Dimension Deep-Dive

The Proof Stack

The most polarized dimension in our study. Companies either go all-in on social proof or ignore it entirely. Here is what 50 homepages reveal.

The Polarization Problem

Social proof is the easiest thing in B2B marketing to get right. A customer quote. A logo bar. A case study with a real number attached. None of this requires a designer, a rebrand, or an engineering sprint. And yet, across our 50-company study, social proof produced the widest gap between top performers and bottom performers of any dimension we measured.

17.7
Standard deviation across all 50 companies. The highest of any dimension, showing extreme polarization.

The numbers tell a clean story. 15 companies scored above 70 on the Proof Stack dimension. But 12 companies scored below 50. That bimodal distribution is unique. On other dimensions like Status Quo Tax or Value Hierarchy, most companies cluster in the middle. Not here.

The Proof Stack is a binary decision, and most teams have already made it without realizing they did.

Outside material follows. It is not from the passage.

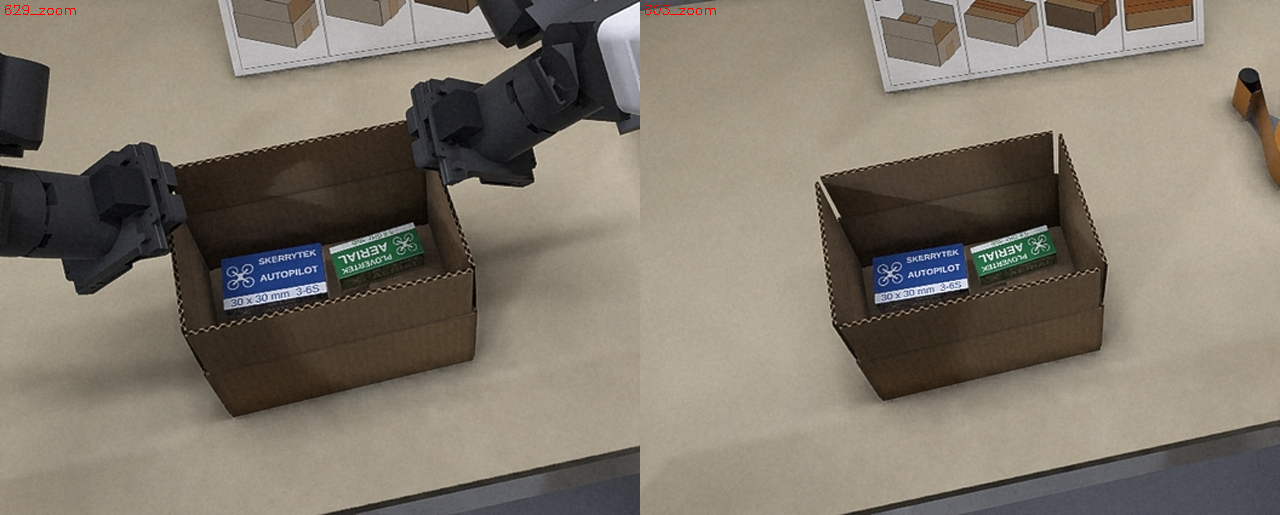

You either build social proof into the fabric of your homepage, or you skip it and hope the product messaging carries the weight alone.

Insider scored 82, the highest single dimension score in the entire 400-datapoint study (50 companies across 8 dimensions). Crayon scored 74. Even with Crayon's improvement, the gap between top and bottom remains wide across the dimension.

This matters because social proof is not decorative. It is load-bearing. When a VP of Marketing lands on your homepage at 9 PM on a Tuesday, they are not reading your copy word by word. They are scanning for signals: logos they recognize, names they trust, numbers that suggest the product works. If those signals are missing, you lose credibility before your messaging even gets a chance.

What 50 Homepages Show

We scored the Proof Stack dimension by evaluating four components: the presence and quality of customer logos, named testimonials with attribution, quantified case study results, and third-party validation (analyst recognition, awards, certifications). Each component was weighted by its persuasive strength, not just its presence on the page.

Here are the full results for companies with published teardowns, sorted by score:

RankCompanyScore
1Insider82
2HubSpot81
3Vitally79
3Omniconvert79
5Outreach78
6LogRocket77
6Amplitude77
8Gainsight76
8Fireflies.ai76
8Salesforce76
8Keap76
12Totango74
13Pendo73
14Woopra72
14Gong72
16ActiveCampaign68
176sense65
17Fathom65
19ChurnZero62
19Salesloft62
21Kompyte55
21Apollo.io55
23Insightly CRM46
24Cirrus Insight42
25Salesforce Pardot35
25monday.com35
25Akita35
28Terminus28
29Klue15
29Demandbase15
29Crayon74

A few patterns jump out. The top tier (76 and above) is crowded: 11 companies sit within 6 points of each other. These are teams that have built proof into the structure of their homepage, not as an afterthought. The bottom tier (35 and below) contains 7 companies, and the drop-off is steep. Between 42 and 55, you find only 4 companies. That thin middle band confirms the polarization: you are either investing in proof or you are not.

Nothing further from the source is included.